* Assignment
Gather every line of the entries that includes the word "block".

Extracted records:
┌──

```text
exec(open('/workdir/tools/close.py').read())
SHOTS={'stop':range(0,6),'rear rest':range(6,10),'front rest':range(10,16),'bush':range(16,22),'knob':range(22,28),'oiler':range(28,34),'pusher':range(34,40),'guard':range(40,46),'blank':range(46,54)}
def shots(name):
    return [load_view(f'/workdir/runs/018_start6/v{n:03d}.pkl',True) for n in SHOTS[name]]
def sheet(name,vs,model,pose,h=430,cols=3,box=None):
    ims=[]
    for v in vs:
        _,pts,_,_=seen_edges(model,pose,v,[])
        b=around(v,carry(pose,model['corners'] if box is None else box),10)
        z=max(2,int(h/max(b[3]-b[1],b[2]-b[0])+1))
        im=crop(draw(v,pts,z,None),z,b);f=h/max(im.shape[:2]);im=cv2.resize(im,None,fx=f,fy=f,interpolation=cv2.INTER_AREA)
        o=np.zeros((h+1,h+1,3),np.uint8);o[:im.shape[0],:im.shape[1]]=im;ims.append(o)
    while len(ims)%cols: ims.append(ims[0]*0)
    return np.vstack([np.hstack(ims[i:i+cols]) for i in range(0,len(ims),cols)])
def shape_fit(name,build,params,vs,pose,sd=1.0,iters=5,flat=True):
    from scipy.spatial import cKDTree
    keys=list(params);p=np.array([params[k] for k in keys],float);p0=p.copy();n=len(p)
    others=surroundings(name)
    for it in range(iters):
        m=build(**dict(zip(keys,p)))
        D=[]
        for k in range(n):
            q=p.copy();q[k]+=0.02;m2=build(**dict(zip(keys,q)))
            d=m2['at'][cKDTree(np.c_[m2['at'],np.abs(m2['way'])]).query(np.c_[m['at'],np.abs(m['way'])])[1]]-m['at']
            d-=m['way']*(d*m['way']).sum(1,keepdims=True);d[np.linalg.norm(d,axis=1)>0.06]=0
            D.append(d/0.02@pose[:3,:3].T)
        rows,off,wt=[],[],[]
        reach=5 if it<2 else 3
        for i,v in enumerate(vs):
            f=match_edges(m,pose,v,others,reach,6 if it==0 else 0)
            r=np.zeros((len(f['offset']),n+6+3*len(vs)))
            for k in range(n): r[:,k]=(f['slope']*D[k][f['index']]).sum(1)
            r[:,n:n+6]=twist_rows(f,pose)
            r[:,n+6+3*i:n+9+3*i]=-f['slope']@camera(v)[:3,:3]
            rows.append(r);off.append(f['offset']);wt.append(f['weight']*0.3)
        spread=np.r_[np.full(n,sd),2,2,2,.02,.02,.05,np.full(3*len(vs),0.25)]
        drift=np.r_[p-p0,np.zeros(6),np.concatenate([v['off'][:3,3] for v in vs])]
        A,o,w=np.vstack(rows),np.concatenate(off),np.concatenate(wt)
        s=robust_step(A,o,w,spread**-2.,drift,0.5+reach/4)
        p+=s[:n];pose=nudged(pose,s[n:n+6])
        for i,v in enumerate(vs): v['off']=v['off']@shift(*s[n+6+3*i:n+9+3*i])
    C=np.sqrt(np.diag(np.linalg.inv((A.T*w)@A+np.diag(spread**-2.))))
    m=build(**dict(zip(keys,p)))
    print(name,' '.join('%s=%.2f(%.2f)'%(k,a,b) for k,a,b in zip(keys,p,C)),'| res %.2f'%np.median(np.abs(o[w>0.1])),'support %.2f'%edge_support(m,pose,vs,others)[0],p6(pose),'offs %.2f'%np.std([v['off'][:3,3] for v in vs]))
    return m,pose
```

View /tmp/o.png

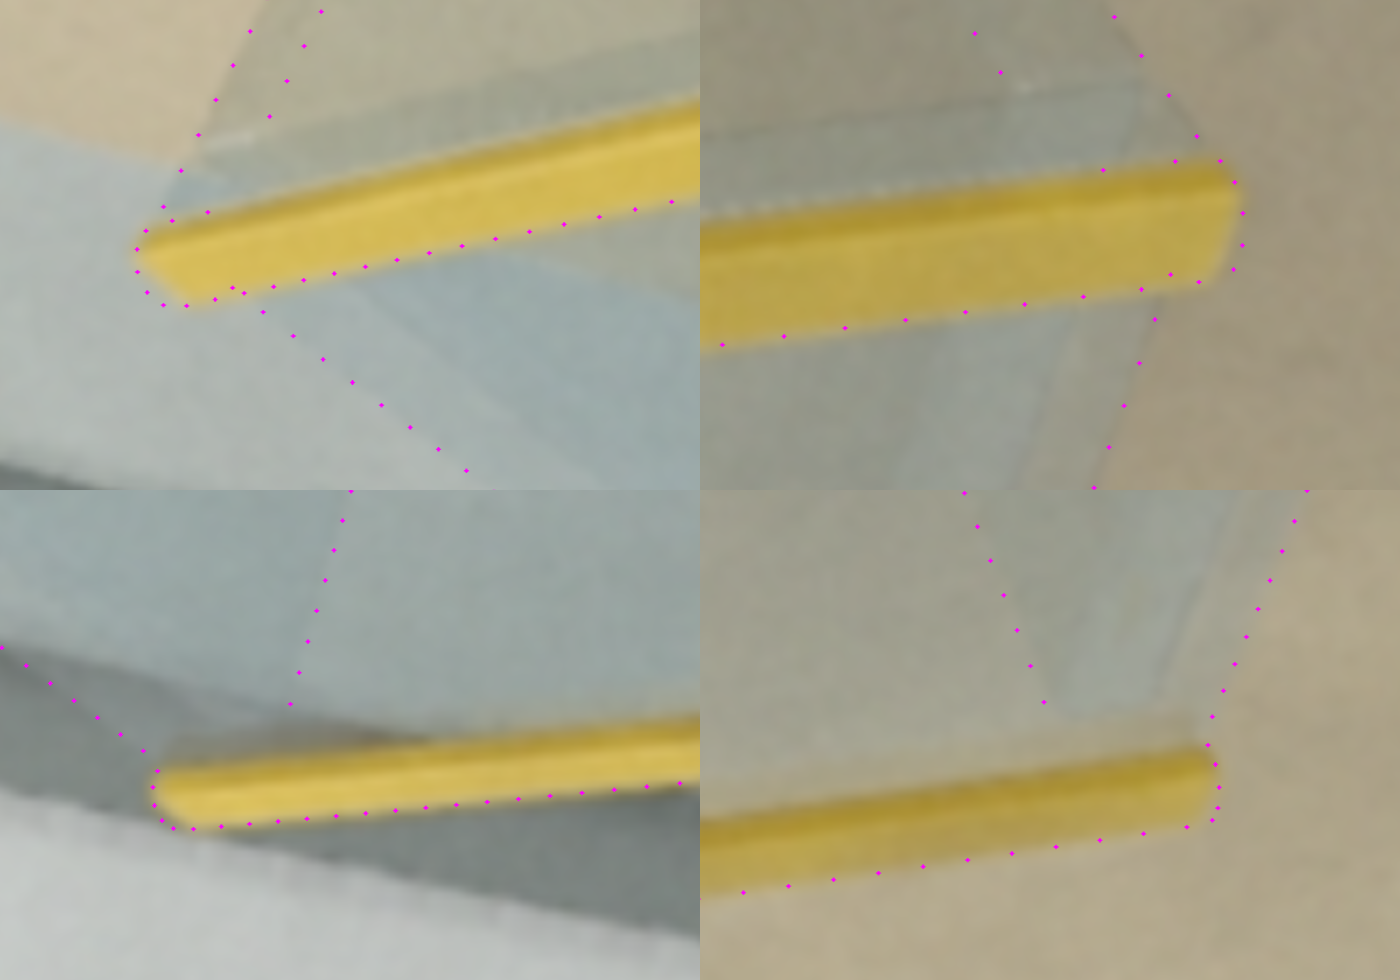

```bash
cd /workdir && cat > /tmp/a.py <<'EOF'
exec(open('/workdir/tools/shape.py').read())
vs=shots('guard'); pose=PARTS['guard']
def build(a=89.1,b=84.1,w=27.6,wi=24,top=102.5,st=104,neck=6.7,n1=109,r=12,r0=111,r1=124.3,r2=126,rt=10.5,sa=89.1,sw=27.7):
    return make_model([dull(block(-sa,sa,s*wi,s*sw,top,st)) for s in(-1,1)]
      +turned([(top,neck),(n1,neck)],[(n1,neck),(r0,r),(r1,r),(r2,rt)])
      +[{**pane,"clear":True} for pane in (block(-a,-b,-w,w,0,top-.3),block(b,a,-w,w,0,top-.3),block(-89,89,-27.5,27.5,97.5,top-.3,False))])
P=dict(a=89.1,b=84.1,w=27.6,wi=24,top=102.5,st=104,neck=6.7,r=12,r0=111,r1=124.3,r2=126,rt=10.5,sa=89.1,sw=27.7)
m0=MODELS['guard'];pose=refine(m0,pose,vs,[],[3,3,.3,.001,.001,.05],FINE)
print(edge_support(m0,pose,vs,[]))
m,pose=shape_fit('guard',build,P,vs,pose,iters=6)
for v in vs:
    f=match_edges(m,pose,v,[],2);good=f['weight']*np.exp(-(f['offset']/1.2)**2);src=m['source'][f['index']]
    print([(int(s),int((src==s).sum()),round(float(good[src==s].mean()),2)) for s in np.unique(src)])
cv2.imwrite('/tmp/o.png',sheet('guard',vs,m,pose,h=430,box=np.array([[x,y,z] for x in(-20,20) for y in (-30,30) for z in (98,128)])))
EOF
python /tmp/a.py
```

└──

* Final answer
    return make_model([dull(block(-sa,sa,s*wi,s*sw,top,st)) for s in(-1,1)]
      +[{**pane,"clear":True} for pane in (block(-a,-b,-w,w,0,top-.3),block(b,a,-w,w,0,top-.3),block(-89,89,-27.5,27.5,97.5,top-.3,False))])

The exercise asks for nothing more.